A influência dos feitos do automobilista nas pistas contribuiu até para a definição do rumo profissional das pessoas. Fã dos carros de corrida, o repórter fotográfico Alex Farias, de 51 anos, credita a Senna a cereja do bolo para escolher a carreira e ficar próximo daquilo que amava desde garoto.
"Sempre fui apaixonado pelo automobilismo. Era fã do Fittipaldi e do Piquet. Quando veio o Senna, foi aquela chama que fez acender a vontade de ser fotógrafo e trabalhar com isso. Minha primeira cobertura internacional de Fórmula 1 foi em Mônaco, em 2015. Lembro quando passei no túnel pela primeira vez, fechei os olhos e toda vez que passava um carro eu via o Ayrton passando na minha mente. Nunca vou esquecer dessa experiência. Em toda a pista que eu vou eu o procuro, na Inglaterra, no Japão, na Bélgica", compartilha.
Para Alex, o piloto é o exemplo do brasileiro que deu certo. O tamanho da idolatria, no entanto, fez o dia do acidente em Ímola ter um gosto amargo para o fã. Porém, com o passar do tempo, o luto deu lugar ao orgulho e os anos trouxeram um novo significado para a data.
"1º de maio de 1994 foi um dia fatídico e todos os aniversários eram dias muito tristes, ainda mais em um feriado que deixava tudo mais nostálgico. Mas em 1999, nessa mesma data, realizei um sonho com o nascimento do meu filho. Foi uma forma de consolar a aflição que eu sentia todo 1º de maio e me fez enxergar que a vida está sempre se renovando.
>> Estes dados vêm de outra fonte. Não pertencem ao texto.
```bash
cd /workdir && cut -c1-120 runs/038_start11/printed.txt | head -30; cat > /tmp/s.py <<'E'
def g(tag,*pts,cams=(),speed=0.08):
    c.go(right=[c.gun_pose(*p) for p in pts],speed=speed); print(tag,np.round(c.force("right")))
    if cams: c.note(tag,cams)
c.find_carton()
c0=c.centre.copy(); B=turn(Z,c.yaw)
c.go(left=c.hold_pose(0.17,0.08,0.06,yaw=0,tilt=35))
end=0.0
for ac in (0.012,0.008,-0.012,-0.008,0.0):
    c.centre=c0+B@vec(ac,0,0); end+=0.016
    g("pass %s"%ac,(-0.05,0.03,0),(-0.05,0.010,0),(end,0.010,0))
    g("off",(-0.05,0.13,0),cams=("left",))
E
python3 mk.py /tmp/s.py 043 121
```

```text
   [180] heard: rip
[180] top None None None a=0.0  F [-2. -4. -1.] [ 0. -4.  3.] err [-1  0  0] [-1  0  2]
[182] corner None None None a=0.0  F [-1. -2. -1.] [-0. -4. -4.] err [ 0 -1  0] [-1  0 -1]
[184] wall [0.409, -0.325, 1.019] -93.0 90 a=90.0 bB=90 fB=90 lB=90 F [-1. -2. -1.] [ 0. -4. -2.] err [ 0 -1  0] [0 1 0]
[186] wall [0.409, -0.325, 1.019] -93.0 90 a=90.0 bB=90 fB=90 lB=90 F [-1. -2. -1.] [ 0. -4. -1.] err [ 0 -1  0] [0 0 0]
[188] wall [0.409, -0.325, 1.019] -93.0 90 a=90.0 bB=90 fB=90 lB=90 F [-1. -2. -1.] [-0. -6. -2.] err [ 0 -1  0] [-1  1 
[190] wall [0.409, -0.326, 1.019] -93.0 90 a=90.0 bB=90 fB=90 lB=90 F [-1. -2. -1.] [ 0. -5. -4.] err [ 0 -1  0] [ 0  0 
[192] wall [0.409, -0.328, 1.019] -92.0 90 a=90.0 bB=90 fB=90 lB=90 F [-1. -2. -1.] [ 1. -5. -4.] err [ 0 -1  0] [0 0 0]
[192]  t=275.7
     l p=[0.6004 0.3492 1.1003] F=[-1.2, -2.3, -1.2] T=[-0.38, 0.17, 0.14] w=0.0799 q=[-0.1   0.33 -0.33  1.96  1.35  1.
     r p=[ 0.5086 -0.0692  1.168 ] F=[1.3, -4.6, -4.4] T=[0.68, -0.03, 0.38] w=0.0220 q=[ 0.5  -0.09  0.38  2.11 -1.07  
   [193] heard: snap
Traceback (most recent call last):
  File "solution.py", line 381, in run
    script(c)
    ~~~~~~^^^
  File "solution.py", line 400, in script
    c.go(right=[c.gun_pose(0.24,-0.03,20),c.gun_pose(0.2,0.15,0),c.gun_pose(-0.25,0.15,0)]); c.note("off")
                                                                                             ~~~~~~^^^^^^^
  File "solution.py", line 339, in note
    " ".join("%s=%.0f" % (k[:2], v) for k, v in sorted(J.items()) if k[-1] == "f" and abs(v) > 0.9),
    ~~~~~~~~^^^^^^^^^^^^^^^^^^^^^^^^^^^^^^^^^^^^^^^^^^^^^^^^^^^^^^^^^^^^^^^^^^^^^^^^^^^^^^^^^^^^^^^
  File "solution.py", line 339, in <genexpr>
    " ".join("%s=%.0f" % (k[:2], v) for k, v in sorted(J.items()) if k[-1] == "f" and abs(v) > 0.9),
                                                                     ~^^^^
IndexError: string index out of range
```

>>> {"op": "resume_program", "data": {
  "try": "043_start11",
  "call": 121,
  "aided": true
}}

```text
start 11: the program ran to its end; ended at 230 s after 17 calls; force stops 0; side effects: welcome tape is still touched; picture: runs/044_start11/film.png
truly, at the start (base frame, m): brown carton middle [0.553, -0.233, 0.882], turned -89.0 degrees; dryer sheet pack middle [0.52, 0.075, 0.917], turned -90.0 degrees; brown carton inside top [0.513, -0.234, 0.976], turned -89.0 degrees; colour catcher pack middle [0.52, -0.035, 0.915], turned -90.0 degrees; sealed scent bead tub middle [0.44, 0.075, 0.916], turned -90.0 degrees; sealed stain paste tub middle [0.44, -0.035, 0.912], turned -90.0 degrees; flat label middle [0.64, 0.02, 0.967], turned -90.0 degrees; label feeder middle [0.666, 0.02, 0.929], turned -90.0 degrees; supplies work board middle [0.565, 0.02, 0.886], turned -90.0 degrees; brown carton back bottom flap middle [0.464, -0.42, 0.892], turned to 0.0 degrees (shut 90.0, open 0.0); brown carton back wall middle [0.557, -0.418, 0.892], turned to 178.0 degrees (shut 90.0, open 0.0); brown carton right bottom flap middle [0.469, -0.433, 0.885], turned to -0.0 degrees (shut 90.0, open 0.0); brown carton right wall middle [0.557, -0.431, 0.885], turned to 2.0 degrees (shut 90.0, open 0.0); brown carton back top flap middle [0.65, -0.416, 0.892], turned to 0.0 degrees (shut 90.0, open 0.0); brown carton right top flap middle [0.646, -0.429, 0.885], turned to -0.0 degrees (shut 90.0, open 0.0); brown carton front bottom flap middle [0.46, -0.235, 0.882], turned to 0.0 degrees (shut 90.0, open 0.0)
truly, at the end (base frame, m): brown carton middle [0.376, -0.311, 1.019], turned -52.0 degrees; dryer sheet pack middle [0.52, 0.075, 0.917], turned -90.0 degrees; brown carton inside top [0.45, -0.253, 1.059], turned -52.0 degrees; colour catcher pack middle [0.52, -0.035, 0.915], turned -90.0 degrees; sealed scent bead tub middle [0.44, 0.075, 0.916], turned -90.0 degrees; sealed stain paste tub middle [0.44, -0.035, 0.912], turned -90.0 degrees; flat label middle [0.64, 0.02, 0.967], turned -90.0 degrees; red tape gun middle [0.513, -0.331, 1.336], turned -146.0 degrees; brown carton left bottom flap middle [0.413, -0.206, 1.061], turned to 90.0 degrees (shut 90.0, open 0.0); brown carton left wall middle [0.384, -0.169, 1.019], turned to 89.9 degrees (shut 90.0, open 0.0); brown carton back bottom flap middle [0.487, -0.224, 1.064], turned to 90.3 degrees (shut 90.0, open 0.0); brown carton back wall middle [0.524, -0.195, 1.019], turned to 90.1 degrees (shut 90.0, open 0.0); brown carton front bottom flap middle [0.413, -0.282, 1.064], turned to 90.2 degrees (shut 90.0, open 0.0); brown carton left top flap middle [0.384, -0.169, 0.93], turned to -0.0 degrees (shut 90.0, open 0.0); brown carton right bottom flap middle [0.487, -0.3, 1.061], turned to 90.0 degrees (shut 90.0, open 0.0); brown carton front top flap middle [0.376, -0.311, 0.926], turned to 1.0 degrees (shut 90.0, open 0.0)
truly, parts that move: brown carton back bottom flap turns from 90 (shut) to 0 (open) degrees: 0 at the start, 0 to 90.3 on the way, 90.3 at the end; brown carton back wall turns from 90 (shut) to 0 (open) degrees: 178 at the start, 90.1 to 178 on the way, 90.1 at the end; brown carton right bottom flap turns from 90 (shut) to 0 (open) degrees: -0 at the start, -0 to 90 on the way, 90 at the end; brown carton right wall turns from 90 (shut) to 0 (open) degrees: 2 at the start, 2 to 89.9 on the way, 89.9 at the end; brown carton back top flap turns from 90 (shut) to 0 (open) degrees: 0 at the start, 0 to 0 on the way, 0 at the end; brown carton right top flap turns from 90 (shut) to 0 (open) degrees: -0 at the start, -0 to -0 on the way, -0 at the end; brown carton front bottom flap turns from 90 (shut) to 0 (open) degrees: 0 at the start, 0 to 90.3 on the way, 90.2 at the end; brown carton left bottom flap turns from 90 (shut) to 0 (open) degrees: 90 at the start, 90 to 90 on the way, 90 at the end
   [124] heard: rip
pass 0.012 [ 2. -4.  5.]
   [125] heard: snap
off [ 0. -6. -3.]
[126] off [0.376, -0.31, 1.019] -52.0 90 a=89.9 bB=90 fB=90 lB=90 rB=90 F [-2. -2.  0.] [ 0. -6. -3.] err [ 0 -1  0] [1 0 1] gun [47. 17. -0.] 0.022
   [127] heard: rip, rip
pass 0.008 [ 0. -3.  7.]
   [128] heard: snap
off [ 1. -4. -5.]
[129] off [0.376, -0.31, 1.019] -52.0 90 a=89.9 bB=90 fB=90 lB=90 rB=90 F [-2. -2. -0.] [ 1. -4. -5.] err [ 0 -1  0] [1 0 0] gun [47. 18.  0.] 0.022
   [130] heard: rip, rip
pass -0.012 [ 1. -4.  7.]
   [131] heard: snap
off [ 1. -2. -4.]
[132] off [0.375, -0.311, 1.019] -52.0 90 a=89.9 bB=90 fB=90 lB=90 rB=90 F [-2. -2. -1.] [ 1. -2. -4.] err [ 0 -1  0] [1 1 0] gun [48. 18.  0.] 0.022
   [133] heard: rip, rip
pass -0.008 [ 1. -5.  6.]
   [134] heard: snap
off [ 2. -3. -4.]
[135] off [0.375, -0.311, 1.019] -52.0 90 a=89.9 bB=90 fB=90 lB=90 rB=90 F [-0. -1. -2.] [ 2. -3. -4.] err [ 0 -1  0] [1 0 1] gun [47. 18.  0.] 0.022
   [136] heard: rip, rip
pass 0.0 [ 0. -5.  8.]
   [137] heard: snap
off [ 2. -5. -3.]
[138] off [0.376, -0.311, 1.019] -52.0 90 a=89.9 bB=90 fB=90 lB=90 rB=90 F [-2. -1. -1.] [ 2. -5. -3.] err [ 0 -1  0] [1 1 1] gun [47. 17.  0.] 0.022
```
A memória do Ayrton é isso, aprendi que é importante sentir a dor, o luto, a alegria e seguir, porque o legado dele segue junto, para sempre", revela.
Uma das histórias favoritas para o fotógrafo foi no GP de Mônaco de 1984. Na ocasião, Senna, ainda na Toleman, estava perto de ultrapassar a McLaren de Alain Prost e assumir a liderança, quando a corrida no principado foi interrompida, por pressão de Jean-Marie Balestre, presidente da FIA, em uma interferência para beneficiar o francês.
"Ele no pódio, em segundo, estava com uma cara de decepção sendo ignorado. Até hoje eu lembro do rosto dele. Naquele momento ele deve ter pensado em voltar ali e ganhar. E ele fez, ganhou seis vezes, virou o Rei de Mônaco. Essa é uma lição que guardei. Por mais que as pessoas tentem tirá-lo do seu caminho, com foco e determinação você consegue voltar e vencer. Ele inspirava as pessoas. Enquanto ele for lembrado por aquilo que ele fez, nunca vai estar morto", agradece.
Pela lente das câmeras, ele percebe a presença do tricampeão que até nas novas gerações que não o viram correr. Alex revela acompanhar com frequência corridas de kart e percebe crianças com capacetes nas cores do ídolo, com maior interesse em conhecer. Ainda assim, ele reconhece que acha difícil ter um “novo Senna”, termo que ficou banalizado em outros esportes, como “novo Pelé”, “novo Jordan” e outros.
“Nunca ouvi ninguém falar essa expressão, até porque existe muito respeito. Quem se dedica pode chegar lá e ter sucesso, mas acho que não da mesma forma do Ayrton. Para os mais novos, ele não é uma comparação, é uma referência. Quando a gente honra isso, seja uma pintura no capacete, uma homenagem, é como sentimos que ele está vivo”, analisa.
Por falar em homenagens, o fotógrafo lançará uma revista contando toda a carreira do piloto com matérias e retratos de profissionais do mundo inteiro. Ele havia publicado outra em 2019, no aniversário de 25 anos da morte, e visitou o túmulo do automobilista pela primeira vez para deixar um exemplar ao lado. Questionado sobre o que falaria ao ídolo se tivesse a chance, o recado de Alex seria o mesmo que todo brasileiro adorava dizer, e permanece motivo de orgulho mesmo 30 anos depois: "Acelera, Ayrton!".